Fragomeni concedes that manufacturing in composites – generative design produces curved, organic-type shapes – will present all-new and highly-significant difficulties.
The project continues the founder’s keenness for record-setting. The owner of a high-end auto sound system business for two decades past, he holds many Australian records for the loudest car stereo system, and still currently at 172.9 dB.
One of the major time investments along the way has been in attracting sponsorship and local interest. Though there are international relationships formed (such as with Airbus) and more recent enquiries made (the electrical motors and power drives have been of interest to Hyperloop, said Fragomeni), finding local support to engage actively has been challenging.
However, the Top EV team presses on, making advances, with a goal of bringing a collection of innovations to a sport that has seen progress by a lot of backyard science and incremental improvement since getting started in the 1950s, said Fragomeni.
They’re also hoping to create a lot of records, noise, and excitement in front of crowds. Top Fuel devotees, used to the volume level of a jet taking off and plenty of nitro fire-ups, won’t be disappointed. Will the dragster fly along noiselessly? Absolutely not.

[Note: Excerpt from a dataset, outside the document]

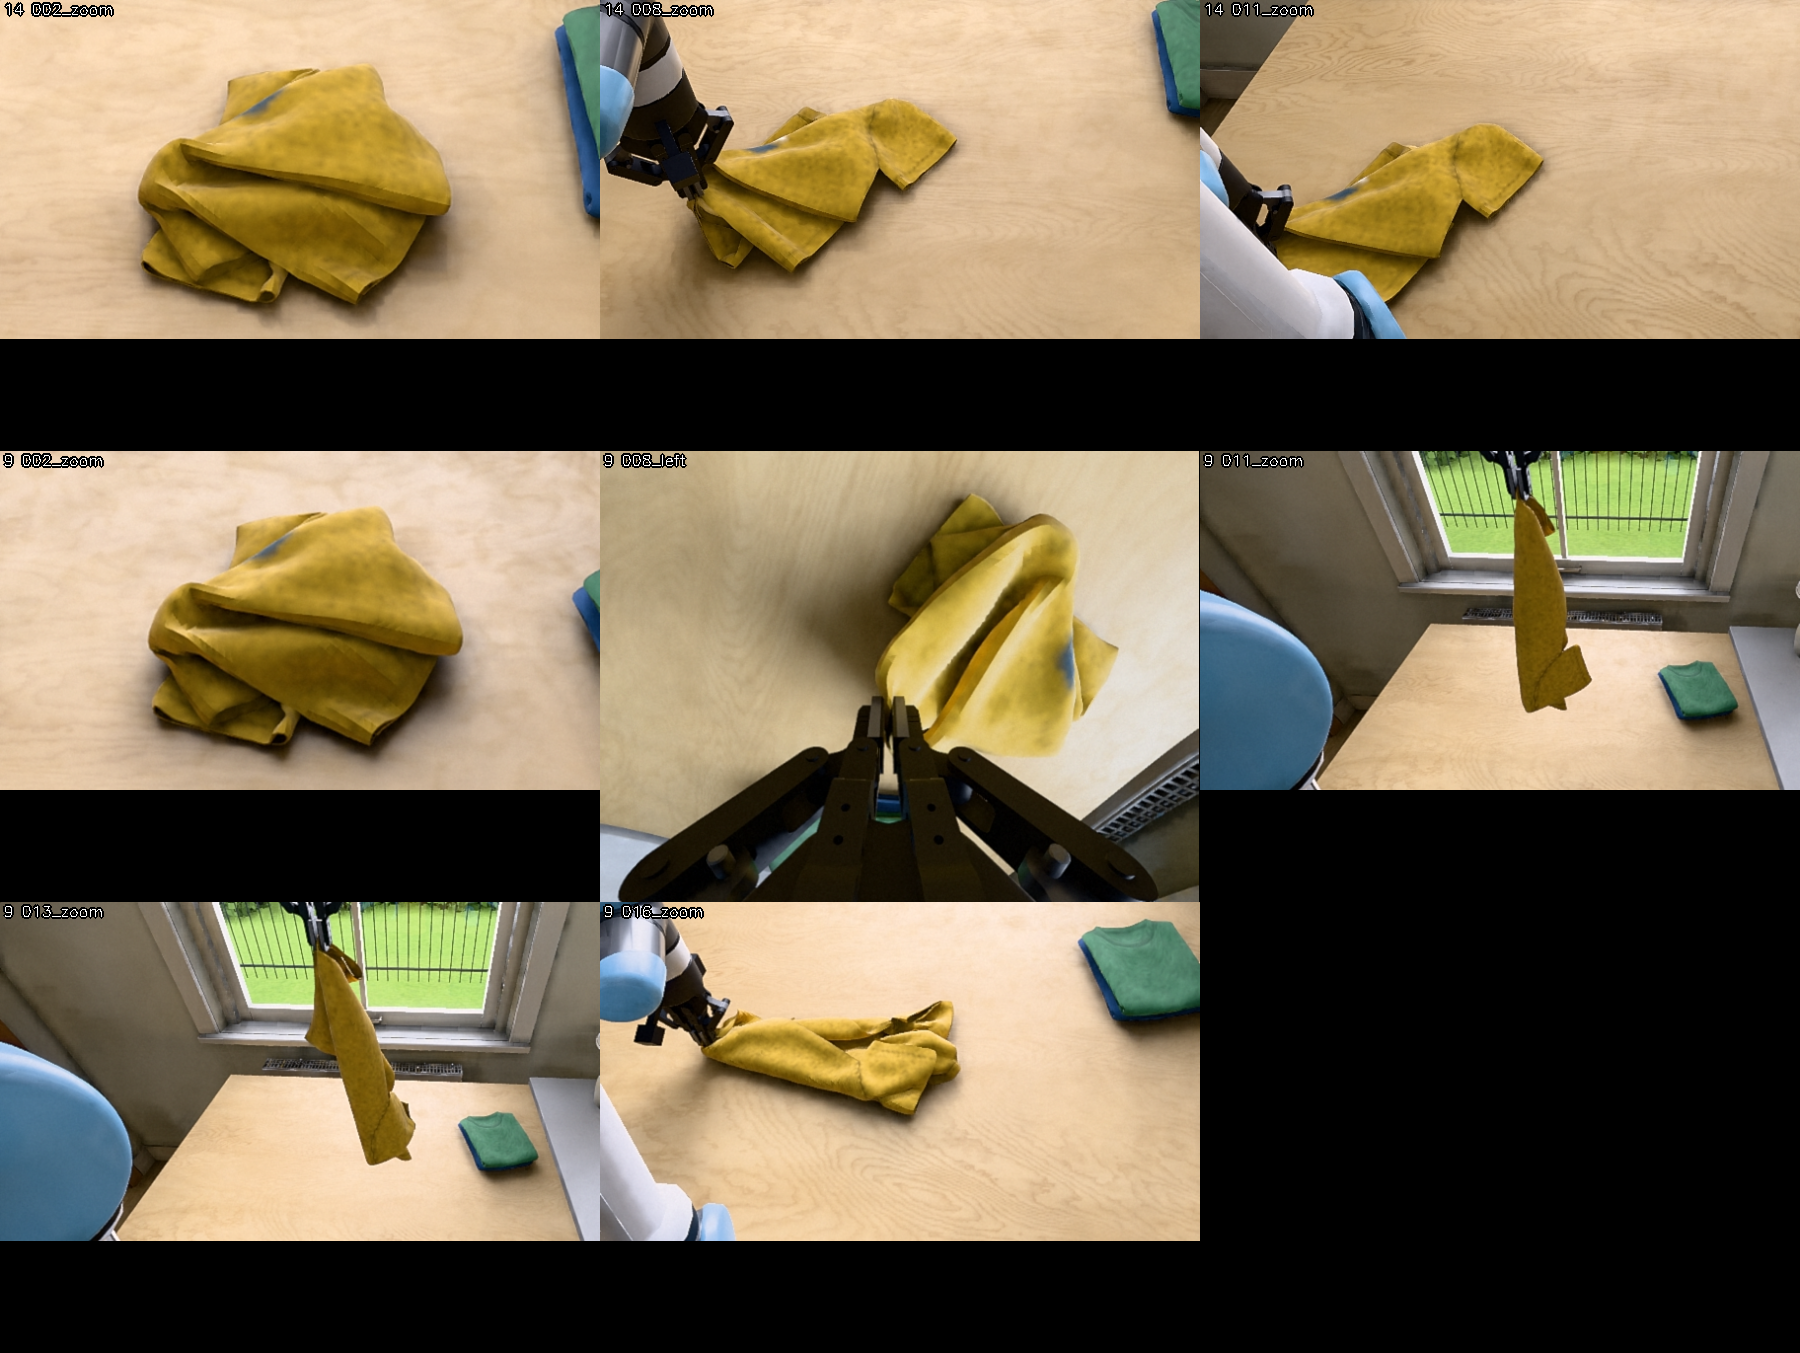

“It’s equivalent to more than 200,000 cordless drills … if you’re to lay out 200,000 cordless drills on an oval and pull the triggers at the same time, it’s not going to be quiet is it?” Fragomeni said.
“We’re also using cryogenics to cool the motor and inverters so we’re blowing off a lot of liquid nitrogen. The Top Fuel cars have big flames, we’re going to have big nitrogen fog clouds and icicles. So that’s an interesting comparison, they’re fire and we’re ice.”